They Told Their Therapists Everything. Hackers Leaked It All

The next morning, Jere checked Twitter, where he was both horrified and relieved to learn that thousands of others had received the same threat. “Had I been one of the only people to get the mail, I would have been more scared,” he says.

Vastaamo ran the largest network of private mental-health providers in Finland. In a country of just 5.5 million—about the same as the state of Minnesota—it was the “McDonald’s of psychotherapy,” one Finnish journalist told me. And because of that, the attack on the company rocked all of Finland. Around 30,000 people are believed to have received the ransom demand; some 25,000 reported it to the police. On October 29, a headline in the Helsinki Times read: “Vastaamo Hacking Could Turn Into Largest Criminal Case in Finnish History.” That prediction seems to have come true.

If the scale of the attack was shocking, so was its cruelty. Not just because the records were so sensitive; not just because the attacker, or attackers, singled out patients like wounded animals; but also because, out of all the countries on earth, Finland should have been among the best able to prevent such a breach. Along with neighboring Estonia, it is widely considered a pioneer in digital health. Since the late 1990s, Finnish leaders have pursued the principle of “citizen-centered, seamless” care, backed up by investments in technology infrastructure. Today, every Finnish citizen has access to a highly secure service called Kanta, where they can browse their own treatment records and order prescriptions. Their health providers can use the system to coordinate care.

Vastaamo was a private company, but it seemed to operate in the same spirit of tech-enabled ease and accessibility: You booked a therapist with a few clicks, wait times were tolerable, and Finland’s Social Insurance Institution reimbursed a big chunk of the session fee (provided you had a diagnosed mental disorder). The company was run by Ville Tapio, a 39-year-old coder and entrepreneur with sharp eyebrows, slicked-back brown hair, and a heavy jawline. He’d cofounded the company with his parents. They pitched ­Vastaamo as a humble family-run enterprise committed to improving the mental health of all Finns.

For nearly a decade, the company went from success to success. Sure, some questioned the purity of Tapio’s motives; Kristian Wahlbeck, director of development at Finland’s oldest mental health nonprofit, says he was “a bit frowned-upon” and “perceived as too business-minded.” And yes, there were occasional stories about Vastaamo doing shady-seeming things, such as using Google ads to try to poach prospective patients from a university clinic, as the newspaper Iltalehti reported. But people kept signing up. Tapio was so confident in what he’d created that he spoke about taking his model overseas.

Before “the incident,” Tapio says, “Vastaamo produced a lot of social good.” Now he is an ex-CEO, and the company he founded is being sold for parts. “I’m so sad to see all the work done and the future opportunities suddenly go to waste,” he says. “The way it ended feels terrible, unnecessary, and unjustified.”

Tapio grew up in a “peaceful and green” neighborhood in northern Helsinki during a bad recession.

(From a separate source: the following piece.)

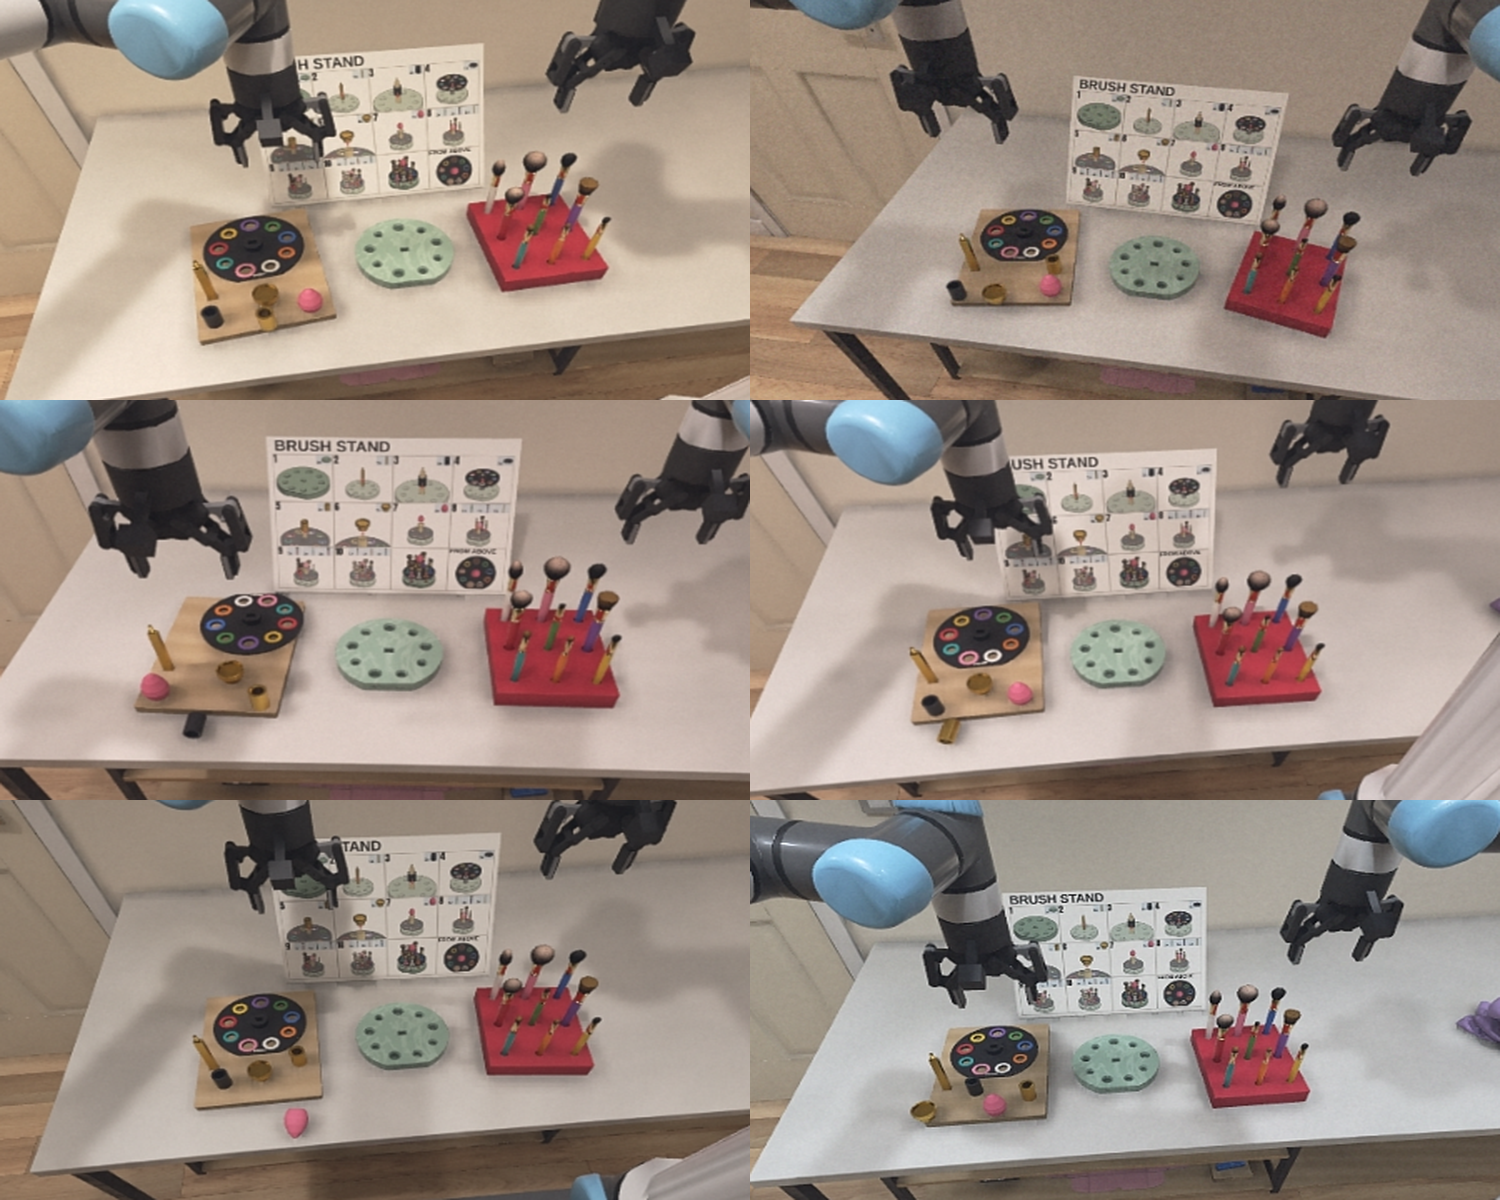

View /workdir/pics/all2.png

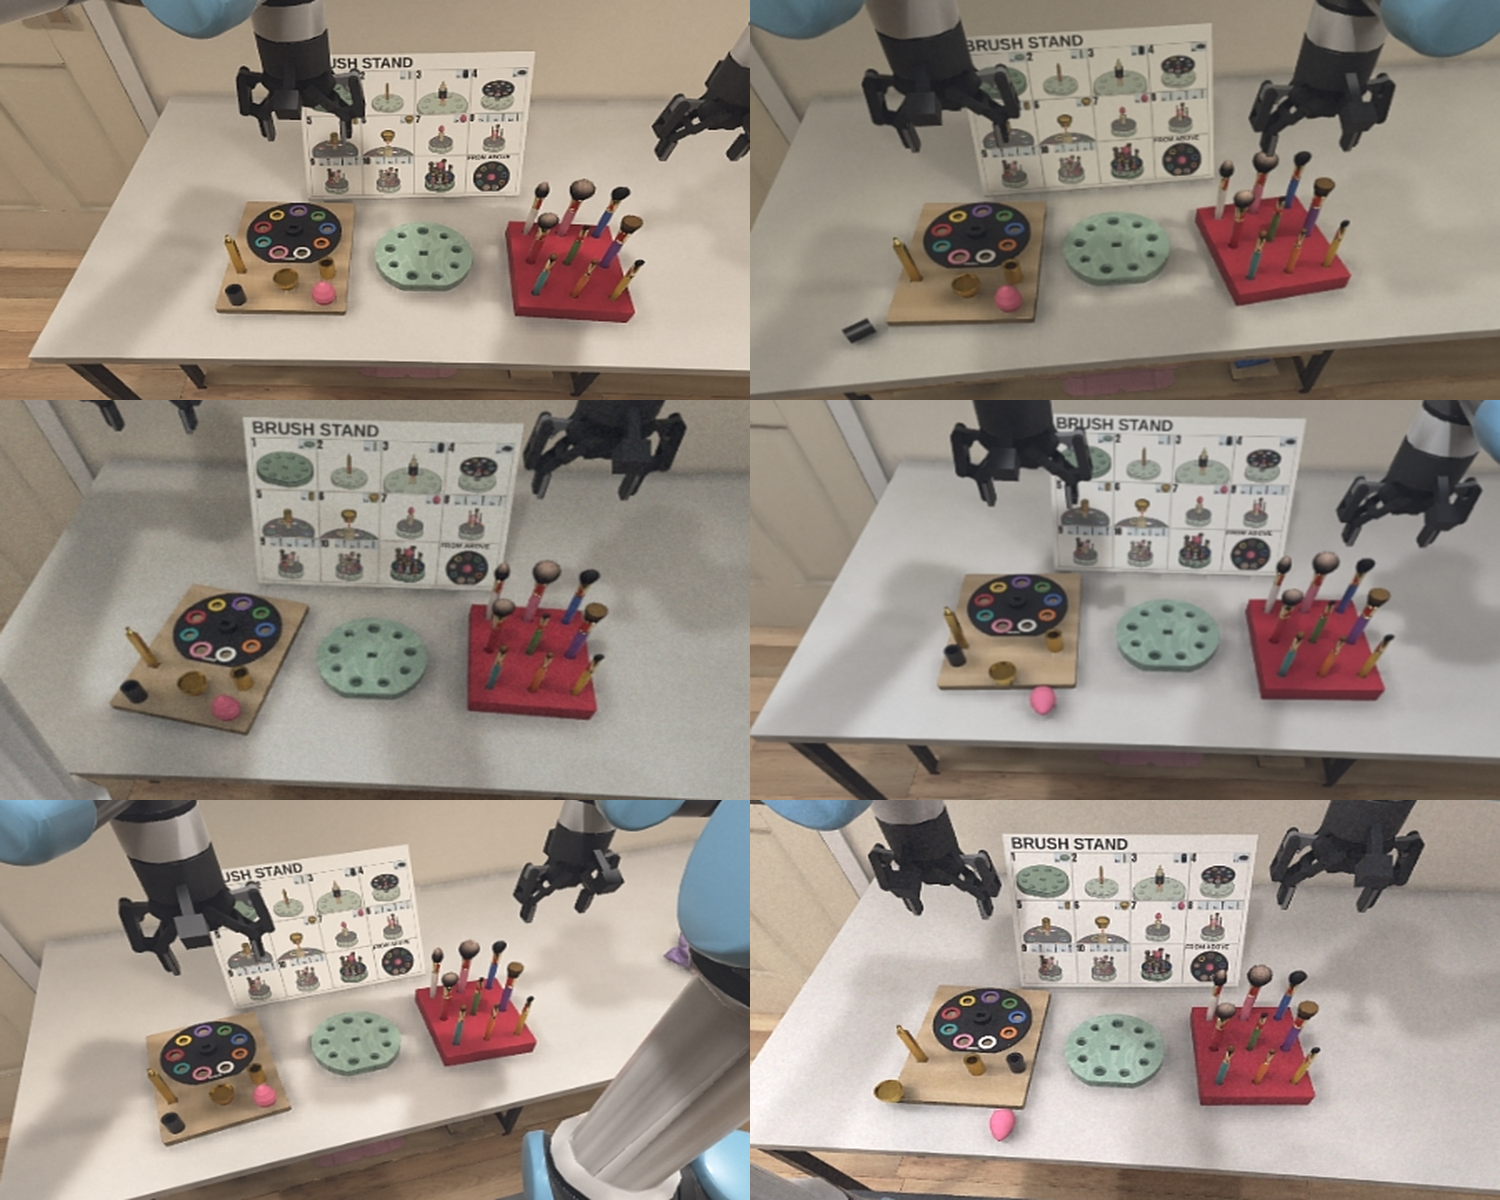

His mother, Nina, was a trauma psychotherapist, and his father, Perttu, a priest. His grandparents gave him a used Commodore 64 when he was 10, which led him to an interest in coding. Something in his brain resonated with the logical challenge of it, he says. He also saw it as a “tool to build something real.”

The obsession endured: In middle school Tapio coded a statistics system for his basketball team, and in high school he worked for the Helsinki Education Department, showing teachers how to use their computers. Rather than going to college, he set up an online shop selling computer parts—his first business, funded with “a few tens of euros,” he says. A couple of years later, at age 20, he joined a small management consultancy.